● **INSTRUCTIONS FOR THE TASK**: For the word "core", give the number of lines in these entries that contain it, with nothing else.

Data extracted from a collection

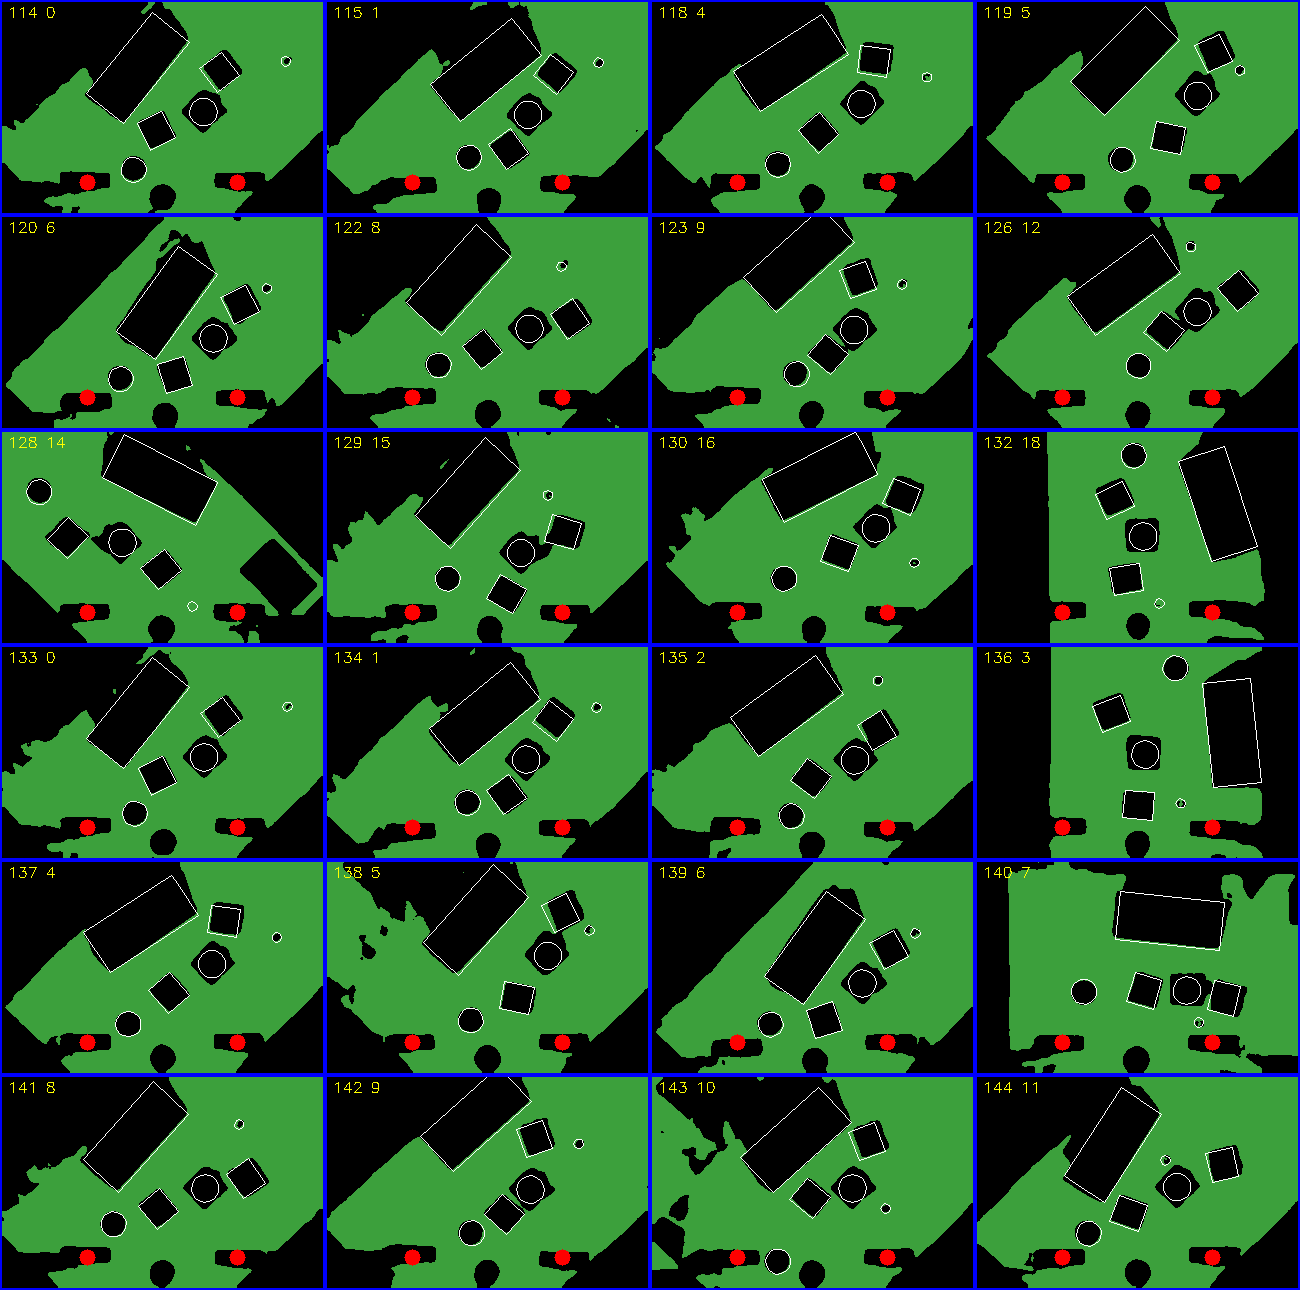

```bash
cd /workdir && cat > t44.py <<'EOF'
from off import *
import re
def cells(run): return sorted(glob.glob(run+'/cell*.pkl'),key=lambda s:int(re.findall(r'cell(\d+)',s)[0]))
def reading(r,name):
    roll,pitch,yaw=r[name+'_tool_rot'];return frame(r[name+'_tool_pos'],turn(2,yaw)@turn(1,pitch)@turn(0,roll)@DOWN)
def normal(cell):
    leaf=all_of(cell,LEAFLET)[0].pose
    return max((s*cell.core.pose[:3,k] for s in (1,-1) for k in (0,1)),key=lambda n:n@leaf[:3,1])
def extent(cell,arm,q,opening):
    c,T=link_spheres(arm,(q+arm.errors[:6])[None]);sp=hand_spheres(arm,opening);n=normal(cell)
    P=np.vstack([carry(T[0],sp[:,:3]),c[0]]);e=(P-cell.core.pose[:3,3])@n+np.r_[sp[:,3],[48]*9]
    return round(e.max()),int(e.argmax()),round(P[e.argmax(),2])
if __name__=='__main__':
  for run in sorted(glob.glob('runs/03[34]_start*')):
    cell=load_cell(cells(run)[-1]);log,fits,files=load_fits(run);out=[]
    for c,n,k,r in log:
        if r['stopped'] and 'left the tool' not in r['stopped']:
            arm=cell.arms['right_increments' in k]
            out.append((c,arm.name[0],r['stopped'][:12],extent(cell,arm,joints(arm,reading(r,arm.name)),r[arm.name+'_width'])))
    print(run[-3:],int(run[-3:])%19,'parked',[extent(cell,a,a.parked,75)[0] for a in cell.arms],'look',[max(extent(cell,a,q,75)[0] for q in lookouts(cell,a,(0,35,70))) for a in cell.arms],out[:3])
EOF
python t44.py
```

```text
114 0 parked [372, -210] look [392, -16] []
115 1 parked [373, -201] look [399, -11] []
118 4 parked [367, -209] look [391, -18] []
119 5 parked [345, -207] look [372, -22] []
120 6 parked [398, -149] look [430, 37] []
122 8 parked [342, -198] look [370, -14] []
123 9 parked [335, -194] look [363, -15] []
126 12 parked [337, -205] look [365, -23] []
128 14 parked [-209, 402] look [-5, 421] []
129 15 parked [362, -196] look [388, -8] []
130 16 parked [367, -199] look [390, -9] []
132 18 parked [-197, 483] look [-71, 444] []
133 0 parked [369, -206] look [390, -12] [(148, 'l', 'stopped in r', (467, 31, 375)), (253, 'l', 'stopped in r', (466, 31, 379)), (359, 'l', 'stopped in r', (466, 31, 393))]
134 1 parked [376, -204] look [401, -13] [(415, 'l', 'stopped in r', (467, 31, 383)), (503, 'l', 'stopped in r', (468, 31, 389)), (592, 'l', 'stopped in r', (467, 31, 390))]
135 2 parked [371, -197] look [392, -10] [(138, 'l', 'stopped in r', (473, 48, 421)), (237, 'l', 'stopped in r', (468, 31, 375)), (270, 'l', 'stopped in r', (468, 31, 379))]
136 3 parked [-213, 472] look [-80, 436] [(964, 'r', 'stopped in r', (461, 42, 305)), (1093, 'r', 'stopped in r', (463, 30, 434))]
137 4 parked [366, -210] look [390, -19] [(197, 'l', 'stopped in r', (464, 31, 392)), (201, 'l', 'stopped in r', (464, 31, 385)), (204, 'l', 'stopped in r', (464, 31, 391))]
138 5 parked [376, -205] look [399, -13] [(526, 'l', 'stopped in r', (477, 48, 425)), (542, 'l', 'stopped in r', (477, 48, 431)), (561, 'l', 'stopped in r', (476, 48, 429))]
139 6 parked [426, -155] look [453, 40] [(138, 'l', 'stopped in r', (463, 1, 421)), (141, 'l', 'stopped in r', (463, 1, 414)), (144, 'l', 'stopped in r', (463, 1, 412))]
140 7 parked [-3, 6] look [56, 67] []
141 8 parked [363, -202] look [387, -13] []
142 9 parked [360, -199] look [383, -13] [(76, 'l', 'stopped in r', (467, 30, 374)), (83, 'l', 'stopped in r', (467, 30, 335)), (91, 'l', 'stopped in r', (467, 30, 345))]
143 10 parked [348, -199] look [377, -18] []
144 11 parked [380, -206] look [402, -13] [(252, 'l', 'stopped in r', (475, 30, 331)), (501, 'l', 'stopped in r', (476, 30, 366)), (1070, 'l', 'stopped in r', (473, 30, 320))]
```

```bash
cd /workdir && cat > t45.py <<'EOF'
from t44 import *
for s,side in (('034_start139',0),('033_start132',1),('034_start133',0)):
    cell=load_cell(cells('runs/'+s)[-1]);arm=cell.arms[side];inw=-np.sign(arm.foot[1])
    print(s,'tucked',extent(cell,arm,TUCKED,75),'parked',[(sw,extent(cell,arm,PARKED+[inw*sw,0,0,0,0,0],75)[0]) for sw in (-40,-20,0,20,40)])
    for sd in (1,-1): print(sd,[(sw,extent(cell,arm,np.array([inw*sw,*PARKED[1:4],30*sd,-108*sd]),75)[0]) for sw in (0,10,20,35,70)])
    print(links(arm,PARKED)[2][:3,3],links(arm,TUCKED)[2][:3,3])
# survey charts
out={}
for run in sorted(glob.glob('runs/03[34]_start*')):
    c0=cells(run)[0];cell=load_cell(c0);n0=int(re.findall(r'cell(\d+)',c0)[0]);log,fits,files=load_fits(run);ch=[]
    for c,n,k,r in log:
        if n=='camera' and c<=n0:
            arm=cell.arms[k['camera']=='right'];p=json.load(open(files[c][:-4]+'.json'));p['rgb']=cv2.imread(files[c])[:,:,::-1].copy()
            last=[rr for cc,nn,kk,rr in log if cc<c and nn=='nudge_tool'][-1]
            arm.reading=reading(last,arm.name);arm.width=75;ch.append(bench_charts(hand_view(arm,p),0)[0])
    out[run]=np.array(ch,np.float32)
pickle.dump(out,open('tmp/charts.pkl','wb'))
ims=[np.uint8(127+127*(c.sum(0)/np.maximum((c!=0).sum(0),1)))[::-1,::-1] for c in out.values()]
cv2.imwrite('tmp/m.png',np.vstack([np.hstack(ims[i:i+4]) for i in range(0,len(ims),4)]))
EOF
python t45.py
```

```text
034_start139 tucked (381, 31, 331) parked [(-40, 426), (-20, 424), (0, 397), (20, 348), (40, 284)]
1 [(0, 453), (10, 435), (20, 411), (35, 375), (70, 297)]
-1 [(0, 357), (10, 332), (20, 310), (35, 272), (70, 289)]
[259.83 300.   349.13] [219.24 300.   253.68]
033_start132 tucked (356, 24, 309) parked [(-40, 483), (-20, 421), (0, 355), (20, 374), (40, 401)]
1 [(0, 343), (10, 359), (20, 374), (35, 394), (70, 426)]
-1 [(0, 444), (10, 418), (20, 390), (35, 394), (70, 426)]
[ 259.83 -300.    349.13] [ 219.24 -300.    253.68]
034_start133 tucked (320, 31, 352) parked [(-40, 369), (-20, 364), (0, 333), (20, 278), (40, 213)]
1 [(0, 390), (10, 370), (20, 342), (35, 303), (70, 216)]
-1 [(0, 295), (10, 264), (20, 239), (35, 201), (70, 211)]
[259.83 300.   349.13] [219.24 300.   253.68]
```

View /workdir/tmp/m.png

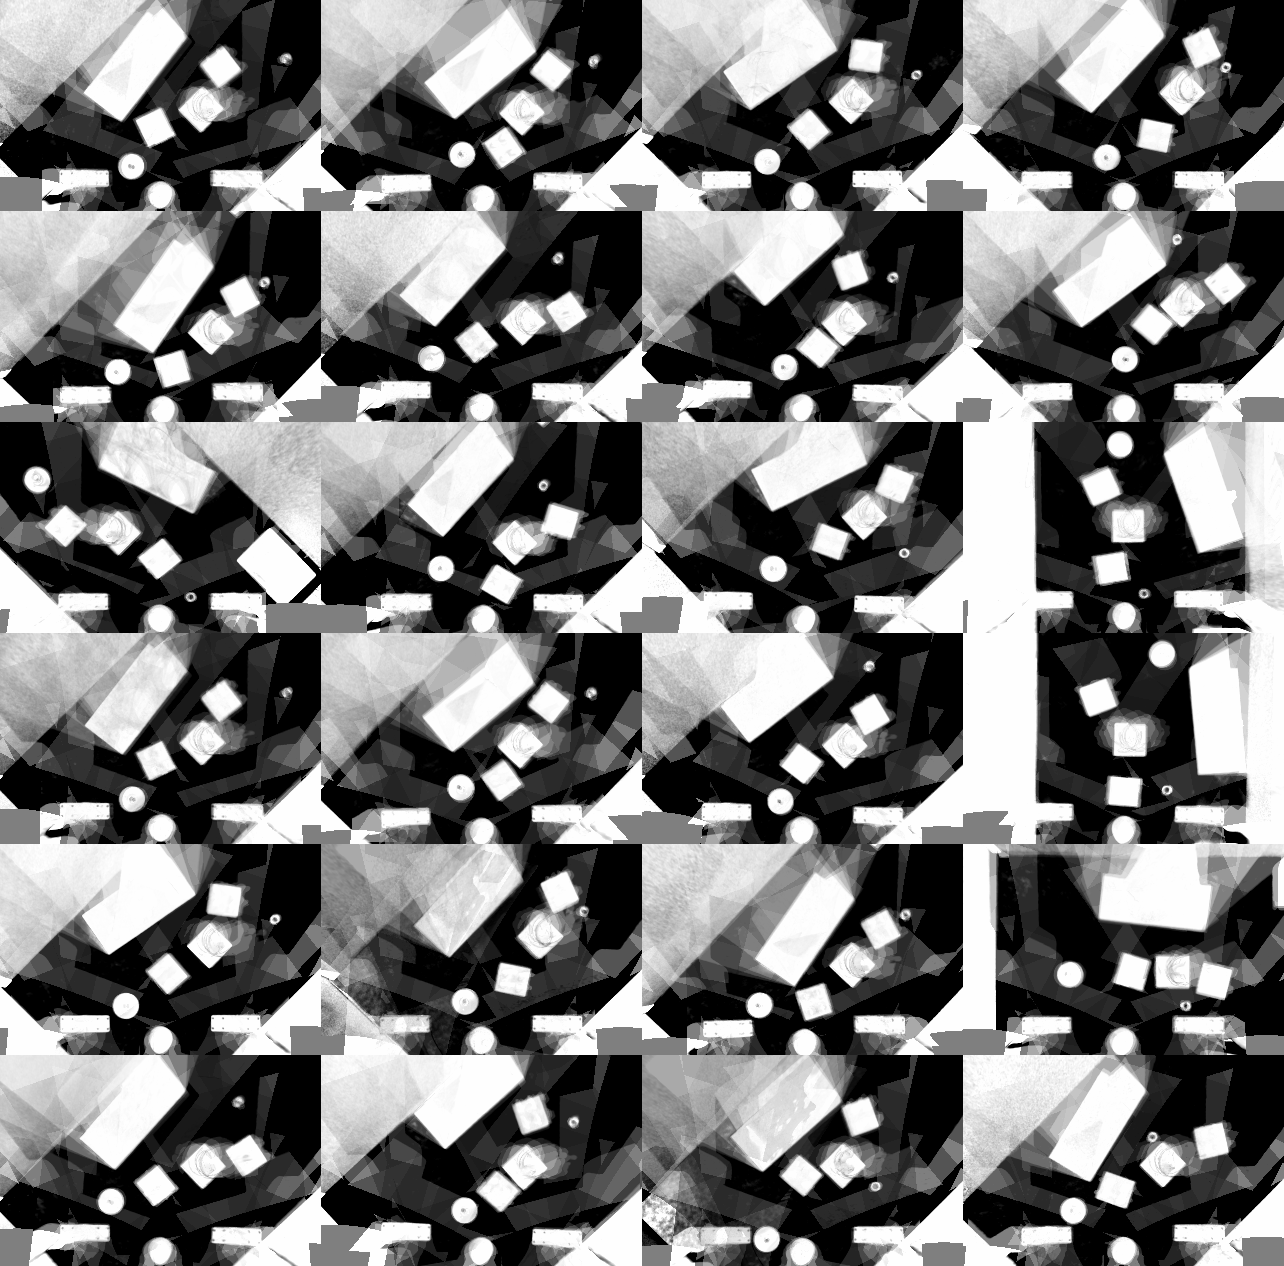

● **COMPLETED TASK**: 2